• U.S.

Sport: No Holds Barred

3 minute read
TIME

Battered, canny little Willie Pep, one of the shiftiest boxers in ring history and featherweight champion (except for three months) through the past eight years, figured that at the advanced fighting age of 28 he had learned all the tricks of his trade. A fast man on his feet and a fairly sharp puncher, he could also wrestle, gouge and butt with the best of them. Last week, nonetheless, Harlem’s 24-year-old Sandy Saddler taught Willie a few new holds.

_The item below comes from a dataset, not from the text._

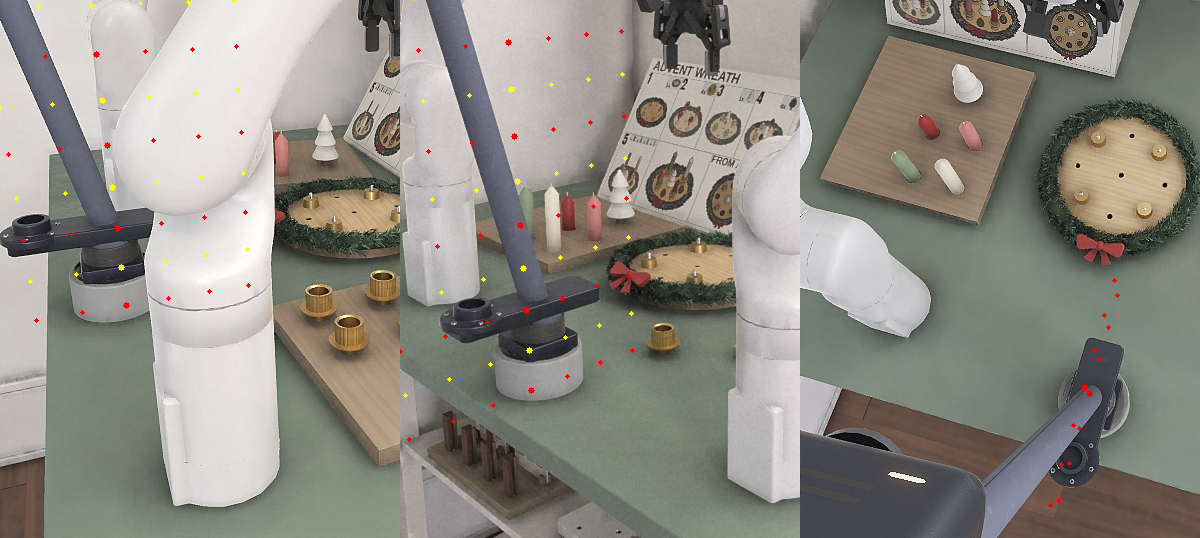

It was their third fight and the honors were even. In their first, attacking with hand-grenade punches, Saddler had won by a fourth-round knockout. Willie had won the second, a 15-round decision, by his own superb combination of light, windmill jabs, dodging footwork and his uncanny ability to shove, nudge and push his opponent off balance. For the third go last week, the fans thought they knew pretty much what to expect; the smart money was on youth and Sandy Saddler’s hand grenades.

But right from the bell, Willie showed that he was going to be a hard man to beat. For the first two rounds he just jabbed and retreated while Saddler, usually misfiring with his punches, kept up a relentless pursuit. Late in the third round, Saddler caught Willie squarely with a looping left, dumped him to the canvas for a nine count. The champion was jarred, but he got up and danced out of harm’s way.

Then for the next three rounds, Willie gave Saddler an annoying boxing lesson. He poked, jabbed, twisted Sandy around, stepped on his toes, wove in under his misdirected blows. Late in the seventh round, after Willie had won four of the first six, Saddler caught him again, wrestled him to the ringside ropes. Referee Ruby Goldstein stepped in, tugged and hauled at the two fighters, trying to pry them apart. That, it became clear a few moments later, was where Willie lost his title.

As the bell ended the round, Pep sagged into his corner, grimacing with pain in his left shoulder. A boxing-commission doctor made a quick inspection, found the shoulder dislocated. By a technical knockout, Sandy Saddler was featherweight champion of the world.

Said bitter Willie Pep: “He beat me with a double arm-lock.” Said Saddler: “I thought a punch to the kidney did it. If they say I twisted his arm, O.K., I twisted it.”

Whatever did it, Willie had considerable consolation. His 45% share ($93,000) of the record-breaking (for featherweights) gate of $262,150 would more than take care of his doctor bills. And Willie would be back for a crack at Saddler again this winter.